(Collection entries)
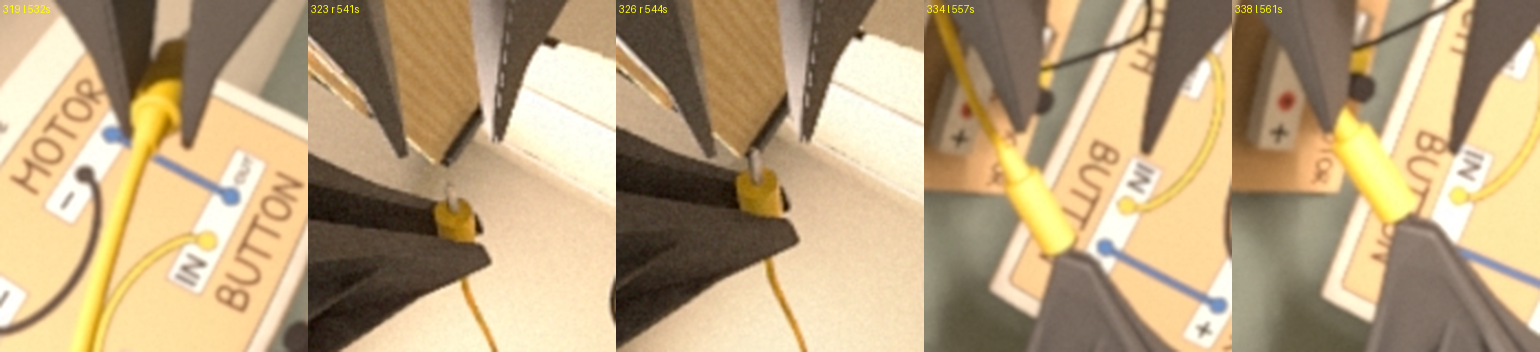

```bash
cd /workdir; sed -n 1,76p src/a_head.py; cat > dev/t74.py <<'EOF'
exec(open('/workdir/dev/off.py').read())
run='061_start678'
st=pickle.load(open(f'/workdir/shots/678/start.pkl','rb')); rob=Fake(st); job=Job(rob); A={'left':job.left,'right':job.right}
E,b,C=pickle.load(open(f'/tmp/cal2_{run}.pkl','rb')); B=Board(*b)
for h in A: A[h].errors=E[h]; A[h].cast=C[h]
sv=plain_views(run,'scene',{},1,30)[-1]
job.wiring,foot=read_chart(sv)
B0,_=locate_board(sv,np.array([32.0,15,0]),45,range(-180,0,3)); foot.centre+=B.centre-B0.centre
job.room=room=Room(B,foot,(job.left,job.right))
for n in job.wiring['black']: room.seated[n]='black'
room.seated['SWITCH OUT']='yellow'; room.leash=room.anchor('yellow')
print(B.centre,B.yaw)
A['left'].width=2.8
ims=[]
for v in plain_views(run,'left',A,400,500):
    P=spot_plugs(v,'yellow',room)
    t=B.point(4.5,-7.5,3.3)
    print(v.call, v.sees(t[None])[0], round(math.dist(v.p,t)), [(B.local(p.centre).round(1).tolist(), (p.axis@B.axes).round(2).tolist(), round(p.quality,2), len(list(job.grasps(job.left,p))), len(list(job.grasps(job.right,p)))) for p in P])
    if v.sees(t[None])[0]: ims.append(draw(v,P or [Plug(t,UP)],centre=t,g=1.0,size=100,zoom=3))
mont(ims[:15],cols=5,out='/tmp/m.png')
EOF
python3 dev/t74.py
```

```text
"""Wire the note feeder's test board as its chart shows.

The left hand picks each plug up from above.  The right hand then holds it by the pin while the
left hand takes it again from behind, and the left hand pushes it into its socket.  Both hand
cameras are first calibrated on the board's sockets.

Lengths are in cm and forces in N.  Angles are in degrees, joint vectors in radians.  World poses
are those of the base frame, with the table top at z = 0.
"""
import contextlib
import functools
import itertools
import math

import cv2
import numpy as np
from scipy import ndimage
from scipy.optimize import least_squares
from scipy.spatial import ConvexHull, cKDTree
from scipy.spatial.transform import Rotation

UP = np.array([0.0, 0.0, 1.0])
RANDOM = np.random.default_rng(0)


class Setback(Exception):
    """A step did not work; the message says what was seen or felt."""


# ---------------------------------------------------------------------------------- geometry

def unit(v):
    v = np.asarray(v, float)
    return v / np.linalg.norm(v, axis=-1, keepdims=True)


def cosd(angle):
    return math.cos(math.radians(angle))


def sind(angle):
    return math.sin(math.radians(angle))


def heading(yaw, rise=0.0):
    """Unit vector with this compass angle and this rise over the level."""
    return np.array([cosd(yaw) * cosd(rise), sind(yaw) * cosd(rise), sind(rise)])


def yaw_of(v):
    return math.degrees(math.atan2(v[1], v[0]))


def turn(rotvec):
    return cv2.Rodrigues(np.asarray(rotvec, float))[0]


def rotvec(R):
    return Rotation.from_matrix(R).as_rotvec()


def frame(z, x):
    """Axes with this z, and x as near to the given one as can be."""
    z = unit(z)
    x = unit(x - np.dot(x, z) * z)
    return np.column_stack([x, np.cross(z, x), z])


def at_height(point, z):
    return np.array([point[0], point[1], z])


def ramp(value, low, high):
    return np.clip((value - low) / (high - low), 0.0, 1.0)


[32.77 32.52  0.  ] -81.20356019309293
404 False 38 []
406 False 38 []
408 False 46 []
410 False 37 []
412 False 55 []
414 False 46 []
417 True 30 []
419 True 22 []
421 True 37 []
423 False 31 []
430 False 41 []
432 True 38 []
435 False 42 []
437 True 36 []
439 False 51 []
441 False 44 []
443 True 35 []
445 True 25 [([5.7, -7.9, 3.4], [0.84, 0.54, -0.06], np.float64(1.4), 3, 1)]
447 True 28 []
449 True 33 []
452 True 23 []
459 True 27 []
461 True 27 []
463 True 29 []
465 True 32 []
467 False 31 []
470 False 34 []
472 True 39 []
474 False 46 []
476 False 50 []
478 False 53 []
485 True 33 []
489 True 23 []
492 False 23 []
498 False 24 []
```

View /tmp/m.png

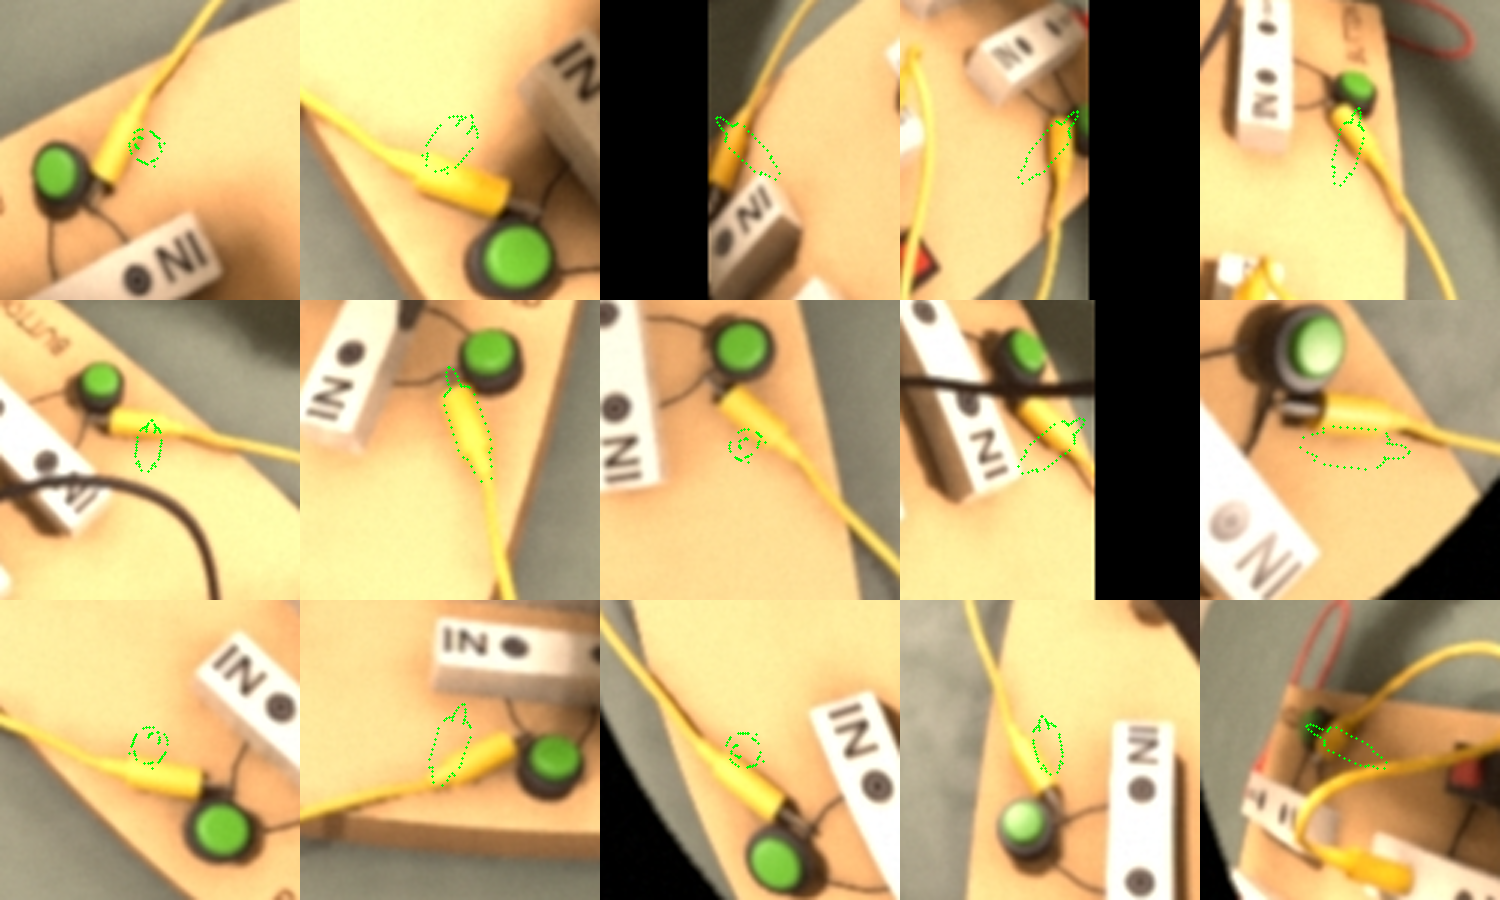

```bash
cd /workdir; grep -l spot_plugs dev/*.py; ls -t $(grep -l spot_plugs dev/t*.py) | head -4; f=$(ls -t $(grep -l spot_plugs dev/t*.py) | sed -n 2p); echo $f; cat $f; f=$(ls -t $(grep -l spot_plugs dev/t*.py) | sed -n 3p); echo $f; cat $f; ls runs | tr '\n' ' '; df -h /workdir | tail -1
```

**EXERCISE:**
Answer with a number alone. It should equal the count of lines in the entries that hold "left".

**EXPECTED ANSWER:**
7